Sep 29, 2004 00:25
I don't update this very often, but I hope this journal will be like one of my best friends that I'm so fortunate to have - always there for me even if I'm not there all the time.
I wrote this story that I'm soo incredibly proud of in English a week or so ago. I wrote a chapter in my own autobiography (it's somewhere in the middle), and I wrote 7 and a half pages on an event that lasted probably no more than 4 or 5 hours. Everything flowed, my ideas and the events in my life came together to the focus of my chapter. I love it. I have to say this is the thing I'm most proud about producing ever since I've had to do writing assignments.
I poured out a piece of my soul and left it out there for my whole class to read. Just the thought of how my life could come together as a story that people found interesting to read is amazing. I remember that was a big fundamental change I made after junior year. I listened to all the stories John's dad had, and I thought to myself, 'If my life were a story, would it be worth reading?' That's when I starting doing things that weren't like the old me - sneaking out of the house to go meet a girl I was unbelievable attracted to at her friend's house.

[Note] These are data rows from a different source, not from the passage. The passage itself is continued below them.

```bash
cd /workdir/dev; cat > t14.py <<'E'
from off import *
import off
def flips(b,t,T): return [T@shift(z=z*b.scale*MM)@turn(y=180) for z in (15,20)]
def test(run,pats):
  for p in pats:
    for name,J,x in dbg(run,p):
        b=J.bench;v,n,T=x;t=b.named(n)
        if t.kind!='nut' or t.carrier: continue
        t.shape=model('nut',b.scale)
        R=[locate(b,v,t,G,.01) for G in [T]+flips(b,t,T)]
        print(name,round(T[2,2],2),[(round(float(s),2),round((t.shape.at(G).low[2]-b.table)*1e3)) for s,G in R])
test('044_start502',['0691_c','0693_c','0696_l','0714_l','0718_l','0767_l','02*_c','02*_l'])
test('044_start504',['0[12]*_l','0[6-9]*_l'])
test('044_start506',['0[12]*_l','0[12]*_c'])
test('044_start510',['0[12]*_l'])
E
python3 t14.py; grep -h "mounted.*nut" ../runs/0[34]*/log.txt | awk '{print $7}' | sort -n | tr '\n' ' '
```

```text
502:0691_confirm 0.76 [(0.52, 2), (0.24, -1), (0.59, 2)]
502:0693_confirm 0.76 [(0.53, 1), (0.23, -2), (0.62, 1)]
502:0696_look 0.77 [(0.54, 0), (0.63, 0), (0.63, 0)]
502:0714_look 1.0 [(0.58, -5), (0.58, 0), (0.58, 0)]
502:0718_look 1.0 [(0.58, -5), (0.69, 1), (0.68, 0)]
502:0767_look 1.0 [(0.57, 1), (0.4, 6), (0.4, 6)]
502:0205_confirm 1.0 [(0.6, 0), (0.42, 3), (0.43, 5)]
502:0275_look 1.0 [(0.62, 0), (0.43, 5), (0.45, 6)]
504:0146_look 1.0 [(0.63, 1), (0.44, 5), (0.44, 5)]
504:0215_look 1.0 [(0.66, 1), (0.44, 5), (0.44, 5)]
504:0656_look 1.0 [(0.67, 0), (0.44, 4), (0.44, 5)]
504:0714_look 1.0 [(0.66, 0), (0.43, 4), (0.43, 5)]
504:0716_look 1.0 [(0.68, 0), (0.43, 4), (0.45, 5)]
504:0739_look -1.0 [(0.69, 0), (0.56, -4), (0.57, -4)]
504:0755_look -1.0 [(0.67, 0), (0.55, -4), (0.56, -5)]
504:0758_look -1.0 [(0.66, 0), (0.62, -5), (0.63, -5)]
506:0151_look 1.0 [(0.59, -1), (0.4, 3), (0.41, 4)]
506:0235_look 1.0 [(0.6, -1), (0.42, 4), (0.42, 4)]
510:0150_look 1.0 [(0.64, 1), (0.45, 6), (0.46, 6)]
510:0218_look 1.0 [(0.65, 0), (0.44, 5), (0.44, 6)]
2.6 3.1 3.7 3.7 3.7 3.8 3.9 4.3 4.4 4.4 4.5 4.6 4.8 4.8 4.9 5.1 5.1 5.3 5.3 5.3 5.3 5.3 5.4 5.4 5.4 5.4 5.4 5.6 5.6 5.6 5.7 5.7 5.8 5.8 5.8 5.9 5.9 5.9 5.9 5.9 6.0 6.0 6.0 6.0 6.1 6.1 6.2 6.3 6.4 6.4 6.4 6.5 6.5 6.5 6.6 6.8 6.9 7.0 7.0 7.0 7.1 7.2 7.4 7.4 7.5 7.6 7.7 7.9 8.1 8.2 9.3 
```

It was foolish of me to think it would turn out the way I imagined it - getting to be close to her and even kissing her! But I kept the optimism alive as a walked through the cold night. It was wet; I remember that, and I heard Tom yell "GOOOOOOOOOOOOOOOOOO MIKE!" That was great too.
Best part of the whole night/ morning -
I got to spend the whole time with the girl that intoxicated me like a billion Stargate episodes put into one. When she laid against my chest and turned to me shyly and said 'I can hear you heart beat' I was hers.
Why did I tell this story? I don't know, really. But it was a story that must be told, because my heart is poured into it.